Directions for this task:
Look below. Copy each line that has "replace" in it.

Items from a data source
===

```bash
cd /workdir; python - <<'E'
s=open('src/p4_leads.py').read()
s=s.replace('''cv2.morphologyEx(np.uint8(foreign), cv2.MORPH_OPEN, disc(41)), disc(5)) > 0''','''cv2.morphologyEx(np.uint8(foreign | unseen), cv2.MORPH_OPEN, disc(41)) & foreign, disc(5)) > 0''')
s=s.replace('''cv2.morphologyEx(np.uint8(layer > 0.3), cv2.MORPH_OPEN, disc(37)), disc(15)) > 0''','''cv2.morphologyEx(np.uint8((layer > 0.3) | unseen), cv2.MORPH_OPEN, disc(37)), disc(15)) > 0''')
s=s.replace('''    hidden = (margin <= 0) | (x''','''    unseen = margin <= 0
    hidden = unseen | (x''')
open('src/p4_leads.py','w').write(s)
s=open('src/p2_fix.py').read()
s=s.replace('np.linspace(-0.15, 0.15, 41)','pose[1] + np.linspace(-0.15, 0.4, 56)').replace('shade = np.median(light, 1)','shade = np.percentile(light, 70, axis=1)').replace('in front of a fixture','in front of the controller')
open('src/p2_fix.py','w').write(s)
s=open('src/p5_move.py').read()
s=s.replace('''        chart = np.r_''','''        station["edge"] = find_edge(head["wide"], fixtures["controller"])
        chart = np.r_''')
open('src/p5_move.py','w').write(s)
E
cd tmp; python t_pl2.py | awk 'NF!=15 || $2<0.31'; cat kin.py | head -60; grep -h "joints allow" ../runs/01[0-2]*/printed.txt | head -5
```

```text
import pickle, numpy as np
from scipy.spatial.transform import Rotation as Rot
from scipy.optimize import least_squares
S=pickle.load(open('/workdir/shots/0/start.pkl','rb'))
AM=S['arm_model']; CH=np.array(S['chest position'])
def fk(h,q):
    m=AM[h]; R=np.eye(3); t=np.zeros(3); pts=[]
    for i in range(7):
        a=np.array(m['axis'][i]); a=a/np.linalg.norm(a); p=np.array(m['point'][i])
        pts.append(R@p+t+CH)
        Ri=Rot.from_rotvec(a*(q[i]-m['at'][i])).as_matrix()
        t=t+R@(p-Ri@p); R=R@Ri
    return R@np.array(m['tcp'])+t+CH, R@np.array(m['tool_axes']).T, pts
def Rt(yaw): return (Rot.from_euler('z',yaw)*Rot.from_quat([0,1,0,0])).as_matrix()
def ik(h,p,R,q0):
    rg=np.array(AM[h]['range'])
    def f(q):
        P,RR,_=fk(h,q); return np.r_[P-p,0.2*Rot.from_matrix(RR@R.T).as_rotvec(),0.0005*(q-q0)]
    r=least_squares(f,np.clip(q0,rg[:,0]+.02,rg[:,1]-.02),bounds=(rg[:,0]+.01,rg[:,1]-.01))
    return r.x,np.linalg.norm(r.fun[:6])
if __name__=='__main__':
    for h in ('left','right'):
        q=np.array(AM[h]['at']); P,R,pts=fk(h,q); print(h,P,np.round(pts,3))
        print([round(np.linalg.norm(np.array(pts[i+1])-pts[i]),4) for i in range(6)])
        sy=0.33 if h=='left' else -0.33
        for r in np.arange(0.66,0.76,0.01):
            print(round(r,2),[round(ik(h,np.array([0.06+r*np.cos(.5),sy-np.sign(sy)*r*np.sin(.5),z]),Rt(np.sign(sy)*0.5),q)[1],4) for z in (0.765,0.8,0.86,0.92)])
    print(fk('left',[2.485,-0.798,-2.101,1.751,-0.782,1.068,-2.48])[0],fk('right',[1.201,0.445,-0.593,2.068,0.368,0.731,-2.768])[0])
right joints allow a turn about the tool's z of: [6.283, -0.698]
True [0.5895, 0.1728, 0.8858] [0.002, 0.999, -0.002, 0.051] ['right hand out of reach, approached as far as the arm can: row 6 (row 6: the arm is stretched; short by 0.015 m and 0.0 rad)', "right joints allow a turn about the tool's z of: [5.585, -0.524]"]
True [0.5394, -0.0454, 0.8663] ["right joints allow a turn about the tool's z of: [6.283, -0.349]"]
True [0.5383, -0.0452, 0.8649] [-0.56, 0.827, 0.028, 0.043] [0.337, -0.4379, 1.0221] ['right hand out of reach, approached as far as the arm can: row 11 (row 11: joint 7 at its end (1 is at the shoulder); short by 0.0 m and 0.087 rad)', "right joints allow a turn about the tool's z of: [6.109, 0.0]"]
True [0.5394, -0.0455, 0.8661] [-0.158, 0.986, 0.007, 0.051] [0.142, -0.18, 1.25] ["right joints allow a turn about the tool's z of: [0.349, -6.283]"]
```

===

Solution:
s=s.replace('''cv2.morphologyEx(np.uint8(foreign), cv2.MORPH_OPEN, disc(41)), disc(5)) > 0''','''cv2.morphologyEx(np.uint8(foreign | unseen), cv2.MORPH_OPEN, disc(41)) & foreign, disc(5)) > 0''')
s=s.replace('''cv2.morphologyEx(np.uint8(layer > 0.3), cv2.MORPH_OPEN, disc(37)), disc(15)) > 0''','''cv2.morphologyEx(np.uint8((layer > 0.3) | unseen), cv2.MORPH_OPEN, disc(37)), disc(15)) > 0''')
s=s.replace('''    hidden = (margin <= 0) | (x''','''    unseen = margin <= 0
s=s.replace('np.linspace(-0.15, 0.15, 41)','pose[1] + np.linspace(-0.15, 0.4, 56)').replace('shade = np.median(light, 1)','shade = np.percentile(light, 70, axis=1)').replace('in front of a fixture','in front of the controller')
s=s.replace('''        chart = np.r_''','''        station["edge"] = find_edge(head["wide"], fixtures["controller"])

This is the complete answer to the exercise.